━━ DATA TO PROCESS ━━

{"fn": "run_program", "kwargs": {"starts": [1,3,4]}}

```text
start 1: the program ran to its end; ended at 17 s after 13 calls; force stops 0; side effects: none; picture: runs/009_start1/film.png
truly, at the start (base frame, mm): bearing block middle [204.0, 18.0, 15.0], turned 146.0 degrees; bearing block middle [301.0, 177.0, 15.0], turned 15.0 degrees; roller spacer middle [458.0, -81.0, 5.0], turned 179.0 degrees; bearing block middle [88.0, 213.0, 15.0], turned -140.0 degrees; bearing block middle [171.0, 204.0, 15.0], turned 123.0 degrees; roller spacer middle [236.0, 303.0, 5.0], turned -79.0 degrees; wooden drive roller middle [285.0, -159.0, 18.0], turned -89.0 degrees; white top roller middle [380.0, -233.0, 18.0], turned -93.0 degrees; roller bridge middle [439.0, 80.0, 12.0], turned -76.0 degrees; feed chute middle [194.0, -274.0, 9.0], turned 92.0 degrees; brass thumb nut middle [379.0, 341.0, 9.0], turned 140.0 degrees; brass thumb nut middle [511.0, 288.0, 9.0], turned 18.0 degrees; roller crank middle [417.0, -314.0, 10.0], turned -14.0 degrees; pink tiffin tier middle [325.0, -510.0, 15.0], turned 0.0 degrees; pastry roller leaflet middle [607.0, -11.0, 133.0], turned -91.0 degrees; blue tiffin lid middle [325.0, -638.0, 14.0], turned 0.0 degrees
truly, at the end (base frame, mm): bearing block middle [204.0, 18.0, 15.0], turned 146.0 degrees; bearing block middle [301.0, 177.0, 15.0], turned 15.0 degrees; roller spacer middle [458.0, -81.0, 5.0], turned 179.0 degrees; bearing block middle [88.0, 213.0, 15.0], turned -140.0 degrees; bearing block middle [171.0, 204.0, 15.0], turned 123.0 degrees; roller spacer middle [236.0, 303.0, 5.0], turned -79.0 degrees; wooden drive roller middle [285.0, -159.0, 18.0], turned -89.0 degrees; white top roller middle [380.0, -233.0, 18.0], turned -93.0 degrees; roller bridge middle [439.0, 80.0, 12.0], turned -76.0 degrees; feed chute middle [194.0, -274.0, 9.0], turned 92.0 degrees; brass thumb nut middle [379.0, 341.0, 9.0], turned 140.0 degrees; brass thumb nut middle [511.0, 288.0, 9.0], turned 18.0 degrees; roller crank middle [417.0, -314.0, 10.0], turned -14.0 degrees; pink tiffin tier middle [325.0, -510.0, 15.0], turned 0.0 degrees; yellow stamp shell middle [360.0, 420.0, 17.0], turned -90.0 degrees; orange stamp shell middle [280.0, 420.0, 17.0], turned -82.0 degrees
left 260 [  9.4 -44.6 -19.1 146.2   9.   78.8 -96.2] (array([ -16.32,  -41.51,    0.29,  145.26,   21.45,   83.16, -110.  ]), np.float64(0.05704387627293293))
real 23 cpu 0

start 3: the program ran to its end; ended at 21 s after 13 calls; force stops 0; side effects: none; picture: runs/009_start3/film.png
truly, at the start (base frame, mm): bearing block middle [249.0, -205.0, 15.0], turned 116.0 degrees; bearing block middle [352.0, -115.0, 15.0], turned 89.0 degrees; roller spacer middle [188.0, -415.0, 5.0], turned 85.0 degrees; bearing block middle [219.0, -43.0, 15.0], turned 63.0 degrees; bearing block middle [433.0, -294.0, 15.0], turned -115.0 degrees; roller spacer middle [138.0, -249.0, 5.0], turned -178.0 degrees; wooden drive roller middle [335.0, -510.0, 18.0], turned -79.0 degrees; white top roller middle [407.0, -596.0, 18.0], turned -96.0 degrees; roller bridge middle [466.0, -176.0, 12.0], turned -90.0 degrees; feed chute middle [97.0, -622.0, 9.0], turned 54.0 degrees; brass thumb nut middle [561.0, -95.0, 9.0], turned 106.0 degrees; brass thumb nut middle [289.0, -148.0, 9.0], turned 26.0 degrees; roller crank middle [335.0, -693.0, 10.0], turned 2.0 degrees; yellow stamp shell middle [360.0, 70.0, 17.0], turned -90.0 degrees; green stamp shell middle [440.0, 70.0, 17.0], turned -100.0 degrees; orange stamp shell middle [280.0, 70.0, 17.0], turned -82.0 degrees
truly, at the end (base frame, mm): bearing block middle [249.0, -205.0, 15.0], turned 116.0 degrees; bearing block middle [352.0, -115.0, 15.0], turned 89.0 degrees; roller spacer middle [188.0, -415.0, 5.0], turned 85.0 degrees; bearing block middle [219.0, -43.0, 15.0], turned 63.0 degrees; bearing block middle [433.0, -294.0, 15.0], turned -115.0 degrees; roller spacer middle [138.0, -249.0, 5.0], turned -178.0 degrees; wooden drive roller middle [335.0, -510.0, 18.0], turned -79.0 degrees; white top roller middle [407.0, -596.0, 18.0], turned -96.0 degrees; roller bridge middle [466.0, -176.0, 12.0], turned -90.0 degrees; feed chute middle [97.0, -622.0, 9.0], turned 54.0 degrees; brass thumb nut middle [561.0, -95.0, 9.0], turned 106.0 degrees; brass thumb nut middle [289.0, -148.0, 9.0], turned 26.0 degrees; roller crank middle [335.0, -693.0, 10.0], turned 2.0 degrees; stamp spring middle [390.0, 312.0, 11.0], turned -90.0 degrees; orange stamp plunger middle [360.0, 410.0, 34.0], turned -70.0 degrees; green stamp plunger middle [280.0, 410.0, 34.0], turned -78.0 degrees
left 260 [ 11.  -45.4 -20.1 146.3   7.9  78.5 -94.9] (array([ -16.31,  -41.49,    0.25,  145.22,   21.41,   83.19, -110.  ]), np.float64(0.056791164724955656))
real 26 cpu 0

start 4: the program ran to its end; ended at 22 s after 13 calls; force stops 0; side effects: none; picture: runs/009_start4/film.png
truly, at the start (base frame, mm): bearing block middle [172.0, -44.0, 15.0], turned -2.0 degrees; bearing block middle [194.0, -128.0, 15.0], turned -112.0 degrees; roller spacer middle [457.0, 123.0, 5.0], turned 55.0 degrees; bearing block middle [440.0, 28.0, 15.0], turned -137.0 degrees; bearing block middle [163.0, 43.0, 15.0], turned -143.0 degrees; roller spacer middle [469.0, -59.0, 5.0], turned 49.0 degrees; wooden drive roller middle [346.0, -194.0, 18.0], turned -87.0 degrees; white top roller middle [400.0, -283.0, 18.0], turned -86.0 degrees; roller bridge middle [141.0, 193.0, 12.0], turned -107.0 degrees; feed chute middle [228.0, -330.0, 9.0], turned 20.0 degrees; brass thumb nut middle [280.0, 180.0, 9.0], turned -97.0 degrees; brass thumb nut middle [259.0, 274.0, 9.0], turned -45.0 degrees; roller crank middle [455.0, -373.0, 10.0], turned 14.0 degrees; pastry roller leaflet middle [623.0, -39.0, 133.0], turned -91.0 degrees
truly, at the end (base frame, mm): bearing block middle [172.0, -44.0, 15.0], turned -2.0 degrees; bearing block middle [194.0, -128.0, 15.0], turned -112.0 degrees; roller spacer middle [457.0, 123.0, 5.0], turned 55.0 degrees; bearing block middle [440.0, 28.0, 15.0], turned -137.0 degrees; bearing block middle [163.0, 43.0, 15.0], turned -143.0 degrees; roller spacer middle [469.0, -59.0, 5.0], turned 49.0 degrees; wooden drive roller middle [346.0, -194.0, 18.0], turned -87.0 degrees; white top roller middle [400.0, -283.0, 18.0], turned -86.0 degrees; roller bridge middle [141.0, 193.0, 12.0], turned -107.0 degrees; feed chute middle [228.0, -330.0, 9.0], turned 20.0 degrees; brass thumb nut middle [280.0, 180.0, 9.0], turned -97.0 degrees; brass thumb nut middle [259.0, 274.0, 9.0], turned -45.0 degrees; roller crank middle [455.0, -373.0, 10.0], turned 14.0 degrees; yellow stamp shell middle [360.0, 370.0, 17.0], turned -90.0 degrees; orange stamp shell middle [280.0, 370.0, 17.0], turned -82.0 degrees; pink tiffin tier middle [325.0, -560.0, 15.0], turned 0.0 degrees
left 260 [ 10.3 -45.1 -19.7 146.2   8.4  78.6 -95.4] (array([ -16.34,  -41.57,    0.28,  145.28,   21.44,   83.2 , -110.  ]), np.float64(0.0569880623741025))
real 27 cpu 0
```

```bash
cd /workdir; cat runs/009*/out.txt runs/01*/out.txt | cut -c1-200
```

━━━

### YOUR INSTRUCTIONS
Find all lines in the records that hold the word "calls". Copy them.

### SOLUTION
start 1: the program ran to its end; ended at 17 s after 13 calls; force stops 0; side effects: none; picture: runs/009_start1/film.png
start 3: the program ran to its end; ended at 21 s after 13 calls; force stops 0; side effects: none; picture: runs/009_start3/film.png
start 4: the program ran to its end; ended at 22 s after 13 calls; force stops 0; side effects: none; picture: runs/009_start4/film.png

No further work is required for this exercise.